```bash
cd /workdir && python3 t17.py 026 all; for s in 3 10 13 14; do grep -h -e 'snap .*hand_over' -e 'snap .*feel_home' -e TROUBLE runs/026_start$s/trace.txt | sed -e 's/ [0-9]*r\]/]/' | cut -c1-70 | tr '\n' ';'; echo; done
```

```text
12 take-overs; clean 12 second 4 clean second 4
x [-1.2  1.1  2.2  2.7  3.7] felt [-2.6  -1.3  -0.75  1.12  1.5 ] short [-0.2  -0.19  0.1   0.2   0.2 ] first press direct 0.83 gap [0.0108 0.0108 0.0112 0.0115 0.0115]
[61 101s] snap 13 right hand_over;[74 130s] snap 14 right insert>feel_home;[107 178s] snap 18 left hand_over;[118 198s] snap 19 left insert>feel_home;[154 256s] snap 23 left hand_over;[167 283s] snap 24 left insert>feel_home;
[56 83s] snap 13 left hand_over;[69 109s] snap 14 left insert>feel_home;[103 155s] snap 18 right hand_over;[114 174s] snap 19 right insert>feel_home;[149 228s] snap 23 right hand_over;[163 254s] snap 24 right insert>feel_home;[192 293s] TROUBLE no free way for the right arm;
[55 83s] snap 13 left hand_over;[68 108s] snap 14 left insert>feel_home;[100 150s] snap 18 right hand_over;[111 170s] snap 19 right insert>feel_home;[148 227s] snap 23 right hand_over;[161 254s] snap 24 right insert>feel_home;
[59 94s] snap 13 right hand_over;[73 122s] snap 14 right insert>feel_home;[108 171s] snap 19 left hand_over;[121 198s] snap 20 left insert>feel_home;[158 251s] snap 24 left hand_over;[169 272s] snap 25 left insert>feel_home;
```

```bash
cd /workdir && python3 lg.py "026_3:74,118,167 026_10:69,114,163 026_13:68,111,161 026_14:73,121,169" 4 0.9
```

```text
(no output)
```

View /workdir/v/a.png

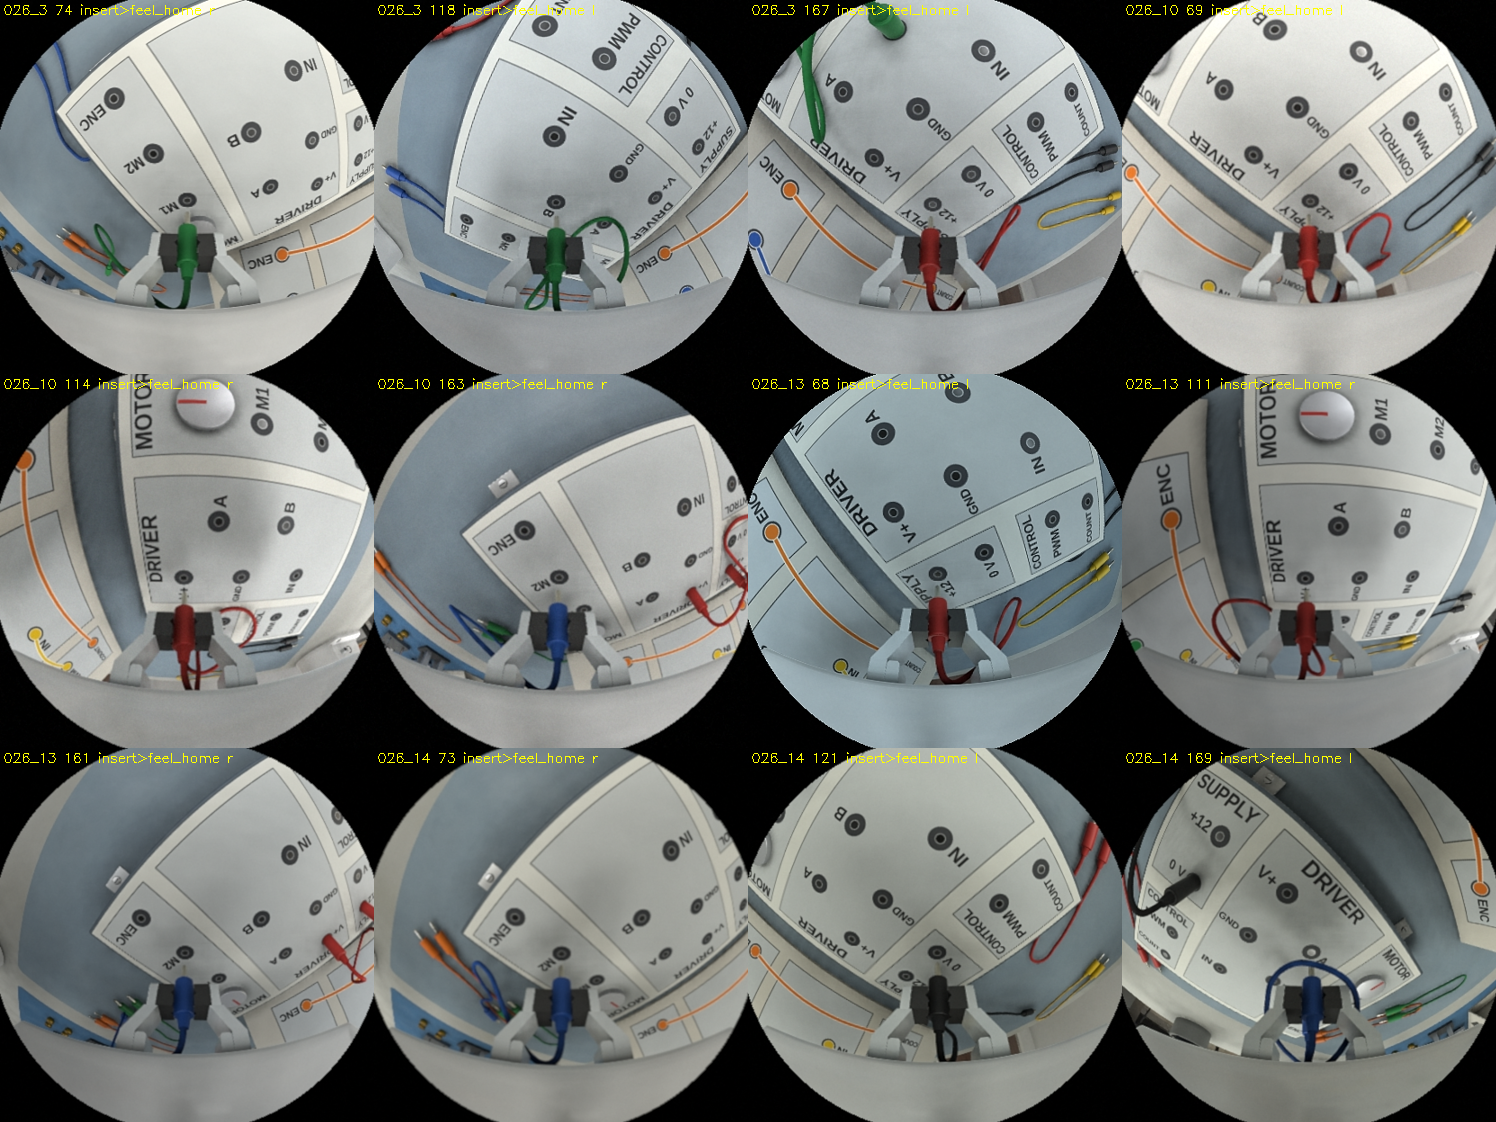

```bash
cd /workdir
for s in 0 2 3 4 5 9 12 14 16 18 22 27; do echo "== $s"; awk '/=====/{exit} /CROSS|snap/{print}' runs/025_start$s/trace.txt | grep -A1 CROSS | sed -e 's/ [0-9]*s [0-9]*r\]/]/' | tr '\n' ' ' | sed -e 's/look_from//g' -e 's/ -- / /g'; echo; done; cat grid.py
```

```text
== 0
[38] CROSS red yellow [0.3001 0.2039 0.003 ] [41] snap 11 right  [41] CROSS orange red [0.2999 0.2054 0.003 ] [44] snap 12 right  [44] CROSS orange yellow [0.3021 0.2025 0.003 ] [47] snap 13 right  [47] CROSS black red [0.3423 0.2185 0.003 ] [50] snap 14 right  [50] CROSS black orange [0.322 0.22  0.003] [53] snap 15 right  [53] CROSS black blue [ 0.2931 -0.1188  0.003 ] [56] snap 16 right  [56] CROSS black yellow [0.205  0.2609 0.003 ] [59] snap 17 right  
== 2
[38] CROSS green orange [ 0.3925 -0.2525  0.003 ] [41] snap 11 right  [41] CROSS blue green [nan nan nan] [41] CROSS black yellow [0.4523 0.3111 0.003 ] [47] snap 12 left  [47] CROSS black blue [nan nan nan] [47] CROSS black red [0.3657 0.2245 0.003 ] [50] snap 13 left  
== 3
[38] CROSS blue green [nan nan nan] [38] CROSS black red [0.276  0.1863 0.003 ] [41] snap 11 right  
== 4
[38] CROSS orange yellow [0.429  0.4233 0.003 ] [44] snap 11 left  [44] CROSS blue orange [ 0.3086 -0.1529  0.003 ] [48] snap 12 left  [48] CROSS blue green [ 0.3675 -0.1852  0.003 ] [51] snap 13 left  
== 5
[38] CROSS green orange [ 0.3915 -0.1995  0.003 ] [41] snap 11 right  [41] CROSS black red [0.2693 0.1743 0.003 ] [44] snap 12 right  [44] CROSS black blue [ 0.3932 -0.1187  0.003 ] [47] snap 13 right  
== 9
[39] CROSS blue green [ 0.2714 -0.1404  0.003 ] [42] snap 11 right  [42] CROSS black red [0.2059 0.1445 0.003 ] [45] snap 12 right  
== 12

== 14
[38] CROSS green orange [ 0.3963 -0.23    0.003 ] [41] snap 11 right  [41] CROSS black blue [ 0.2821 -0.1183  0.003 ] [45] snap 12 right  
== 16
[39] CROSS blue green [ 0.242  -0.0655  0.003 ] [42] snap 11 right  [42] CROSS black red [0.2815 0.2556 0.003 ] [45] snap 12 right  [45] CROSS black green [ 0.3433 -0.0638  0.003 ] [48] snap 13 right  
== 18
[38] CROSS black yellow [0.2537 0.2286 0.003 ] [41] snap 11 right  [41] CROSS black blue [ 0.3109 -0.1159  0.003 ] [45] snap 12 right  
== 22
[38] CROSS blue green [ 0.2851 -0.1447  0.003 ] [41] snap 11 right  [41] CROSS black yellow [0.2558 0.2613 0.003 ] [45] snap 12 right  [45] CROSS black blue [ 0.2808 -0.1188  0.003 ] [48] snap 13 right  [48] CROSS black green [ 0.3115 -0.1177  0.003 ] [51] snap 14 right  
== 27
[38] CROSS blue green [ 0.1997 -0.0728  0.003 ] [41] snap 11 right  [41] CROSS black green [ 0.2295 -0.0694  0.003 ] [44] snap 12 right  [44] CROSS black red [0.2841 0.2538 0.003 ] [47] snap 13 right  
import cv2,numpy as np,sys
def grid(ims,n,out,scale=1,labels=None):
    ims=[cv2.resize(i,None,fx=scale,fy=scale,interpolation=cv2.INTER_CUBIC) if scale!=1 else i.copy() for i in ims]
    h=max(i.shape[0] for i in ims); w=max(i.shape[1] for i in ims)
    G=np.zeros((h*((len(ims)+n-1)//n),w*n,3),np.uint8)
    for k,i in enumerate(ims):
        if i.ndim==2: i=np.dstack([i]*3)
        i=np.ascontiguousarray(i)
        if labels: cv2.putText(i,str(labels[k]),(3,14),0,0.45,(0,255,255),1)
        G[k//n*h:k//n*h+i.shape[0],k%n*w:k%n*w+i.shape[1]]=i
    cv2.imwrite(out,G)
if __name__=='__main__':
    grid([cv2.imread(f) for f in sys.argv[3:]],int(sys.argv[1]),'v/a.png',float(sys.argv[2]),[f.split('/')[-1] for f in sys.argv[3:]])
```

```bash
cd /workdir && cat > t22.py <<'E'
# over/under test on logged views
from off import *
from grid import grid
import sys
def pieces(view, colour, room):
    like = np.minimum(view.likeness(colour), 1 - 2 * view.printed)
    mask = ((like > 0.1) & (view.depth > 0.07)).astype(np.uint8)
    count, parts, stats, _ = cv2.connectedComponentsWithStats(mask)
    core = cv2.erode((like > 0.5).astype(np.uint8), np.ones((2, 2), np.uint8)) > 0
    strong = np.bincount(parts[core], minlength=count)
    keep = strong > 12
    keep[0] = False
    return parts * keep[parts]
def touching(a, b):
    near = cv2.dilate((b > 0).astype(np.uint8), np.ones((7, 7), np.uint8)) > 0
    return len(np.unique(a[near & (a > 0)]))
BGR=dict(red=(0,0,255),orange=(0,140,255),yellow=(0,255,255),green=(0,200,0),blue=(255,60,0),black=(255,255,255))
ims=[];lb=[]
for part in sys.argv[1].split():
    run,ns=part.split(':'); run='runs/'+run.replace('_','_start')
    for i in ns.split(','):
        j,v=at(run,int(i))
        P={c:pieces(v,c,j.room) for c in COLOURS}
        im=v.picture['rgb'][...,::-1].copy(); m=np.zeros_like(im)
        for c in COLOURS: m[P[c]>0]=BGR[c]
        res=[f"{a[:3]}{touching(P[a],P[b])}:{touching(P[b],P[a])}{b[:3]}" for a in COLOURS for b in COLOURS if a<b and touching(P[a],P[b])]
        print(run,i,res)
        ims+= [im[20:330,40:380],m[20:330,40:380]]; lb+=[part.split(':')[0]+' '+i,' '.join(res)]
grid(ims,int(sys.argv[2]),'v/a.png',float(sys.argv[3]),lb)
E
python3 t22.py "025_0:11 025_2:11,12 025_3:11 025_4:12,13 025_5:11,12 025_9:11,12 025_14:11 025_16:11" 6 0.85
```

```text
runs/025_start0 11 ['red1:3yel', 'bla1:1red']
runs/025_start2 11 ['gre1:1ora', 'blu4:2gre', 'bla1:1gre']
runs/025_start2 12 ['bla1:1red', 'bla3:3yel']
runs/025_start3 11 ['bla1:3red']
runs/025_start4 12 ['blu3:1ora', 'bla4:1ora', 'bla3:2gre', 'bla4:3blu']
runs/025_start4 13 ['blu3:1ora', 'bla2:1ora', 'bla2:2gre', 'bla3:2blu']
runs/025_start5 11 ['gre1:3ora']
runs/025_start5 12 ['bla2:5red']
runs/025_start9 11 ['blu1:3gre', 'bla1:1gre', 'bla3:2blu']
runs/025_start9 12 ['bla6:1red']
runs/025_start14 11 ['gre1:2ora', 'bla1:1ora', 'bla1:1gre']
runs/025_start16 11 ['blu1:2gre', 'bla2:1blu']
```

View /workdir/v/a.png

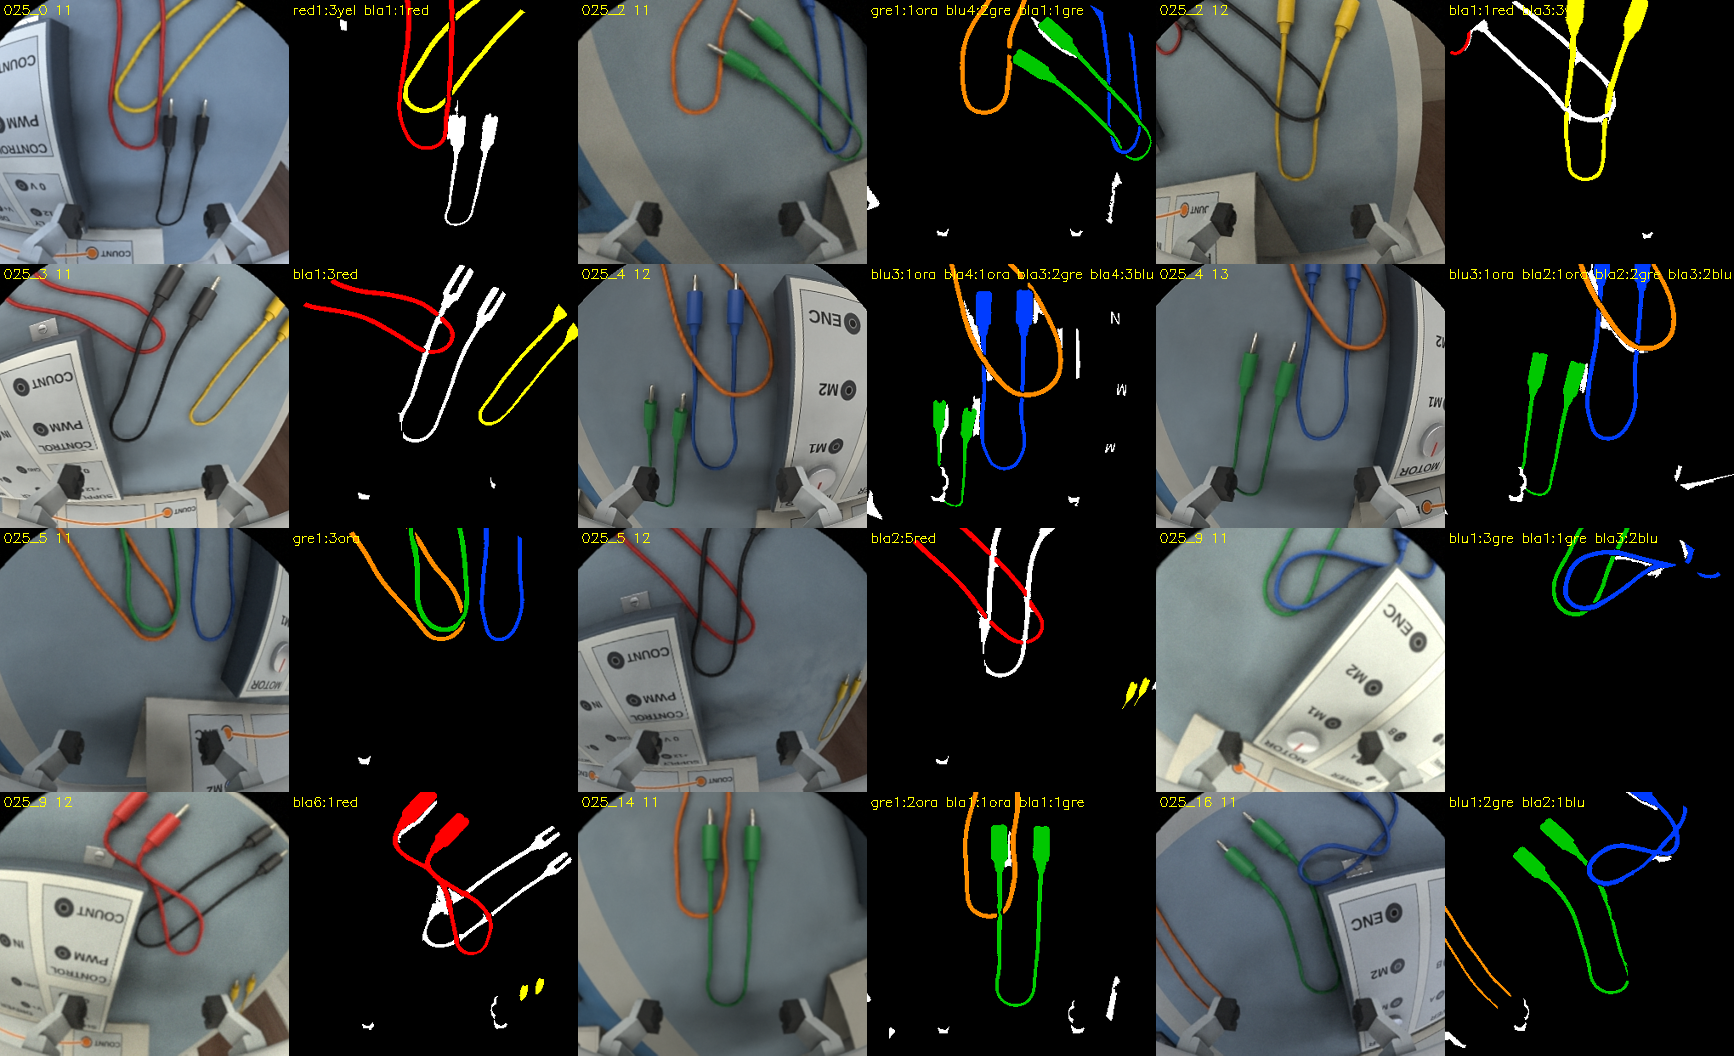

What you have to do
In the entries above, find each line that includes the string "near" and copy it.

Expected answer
    near = cv2.dilate((b > 0).astype(np.uint8), np.ones((7, 7), np.uint8)) > 0
    return len(np.unique(a[near & (a > 0)]))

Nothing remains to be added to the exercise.